[<prev] [next>] [<thread-prev] [thread-next>] [day] [month] [year] [list]
Message-ID: <20130405070530.GA26889@gmail.com>
Date: Fri, 5 Apr 2013 09:05:30 +0200
From: Ingo Molnar <mingo@...nel.org>
To: Julien Tinnes <jln@...gle.com>
Cc: "H. Peter Anvin" <hpa@...or.com>,
Kees Cook <keescook@...omium.org>,
linux-kernel@...r.kernel.org, kernel-hardening@...ts.openwall.com,
Thomas Gleixner <tglx@...utronix.de>,
Ingo Molnar <mingo@...hat.com>, x86@...nel.org,
Jarkko Sakkinen <jarkko.sakkinen@...el.com>,
Matthew Garrett <mjg@...hat.com>,
Matt Fleming <matt.fleming@...el.com>,
Eric Northup <digitaleric@...gle.com>,
Dan Rosenberg <drosenberg@...curity.com>,
Will Drewry <wad@...omium.org>,
Linus Torvalds <torvalds@...ux-foundation.org>
Subject: Re: [PATCH 3/3] x86: kernel base offset ASLR
* Julien Tinnes <jln@...gle.com> wrote:
> On Thu, Apr 4, 2013 at 1:27 PM, H. Peter Anvin <hpa@...or.com> wrote:
> > On 04/04/2013 01:23 PM, Julien Tinnes wrote:
> >> On Thu, Apr 4, 2013 at 1:19 PM, Julien Tinnes <jln@...gle.com> wrote:
> >>> On Thu, Apr 4, 2013 at 1:12 PM, H. Peter Anvin <hpa@...or.com> wrote:
> >>>> On 04/04/2013 01:07 PM, Kees Cook wrote:
> >>>>> However, the benefits of
> >>>>> this feature in certain environments exceed the perceived weaknesses[2].
> >>>>
> >>>> Could you clarify?
> >>>
> >>> I think privilege reduction in general, and sandboxing in particular,
> >>> can make KASLR even more useful. A lot of the information leaks can be
> >>> mitigated in the same way as attack surface and vulnerabilities can be
> >>> mitigated.
> >>
> >> Case in point:
> >> - leaks of 64 bits kernel values to userland in compatibility
> >> sub-mode. Sandboxing by using seccomp-bpf can restrict a process to
> >> the 64-bit mode API.
> >> - restricting access to the syslog() system call
> >>
> >
> > That doesn't really speak to the value proposition. My concern is that
> > we're going to spend a lot of time chasing/plugging infoleaks instead of
> > tackling bigger problems.
>
> Certain leaks are already an issue, even without kernel base
> randomization.
Definitely. Stealth infiltration needs a high reliability expoit,
especially if the attack vector used is a zero day kernel vulnerability.

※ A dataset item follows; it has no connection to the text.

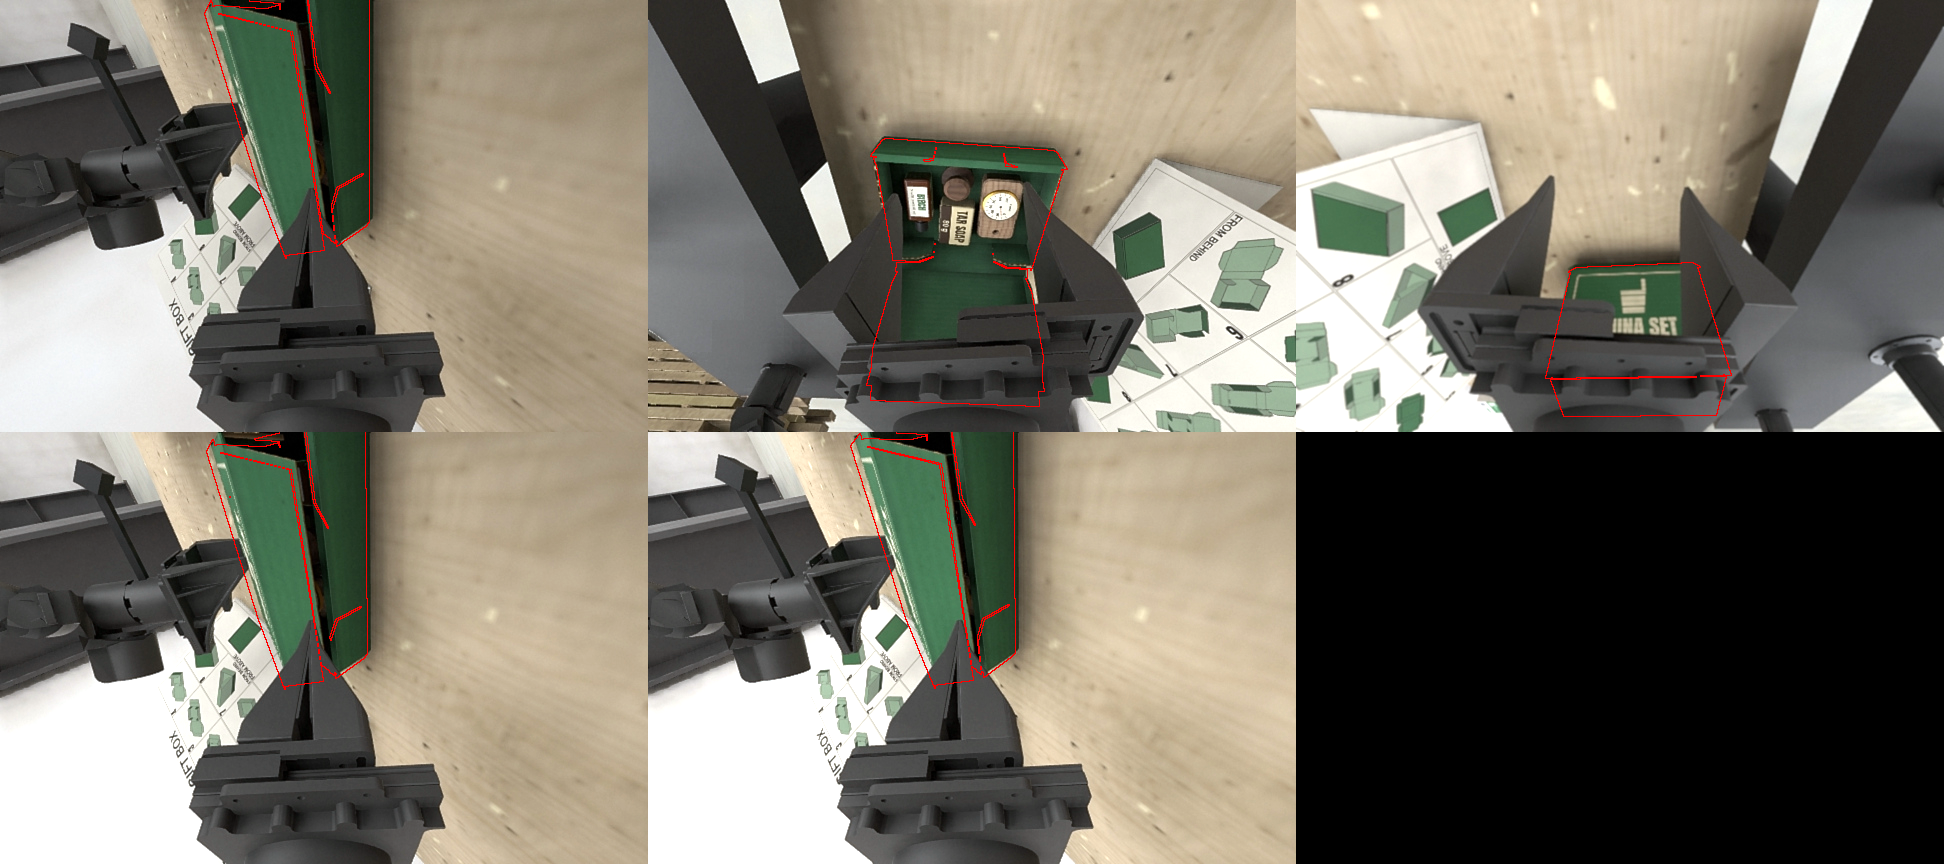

Injecting uncertainty gives us a chance to get a crash logged and the
vulnerability exposed.
> But yeah, this would give an incentive to plug more infoleaks. I'm not
> sure what cost this would incur on kernel development.
I consider it a plus on kernel development - the more incentives to plug
infoleaks, the better.
> There are by-design ones (printk) and bugs. I think we would want to
> correct bugs regardless?
Definitely.
> For by-design ones, privilege-reduction can often be an appropriate answer.
Correct, that's the motivation behind kptr_restrict and dmsg_restrict.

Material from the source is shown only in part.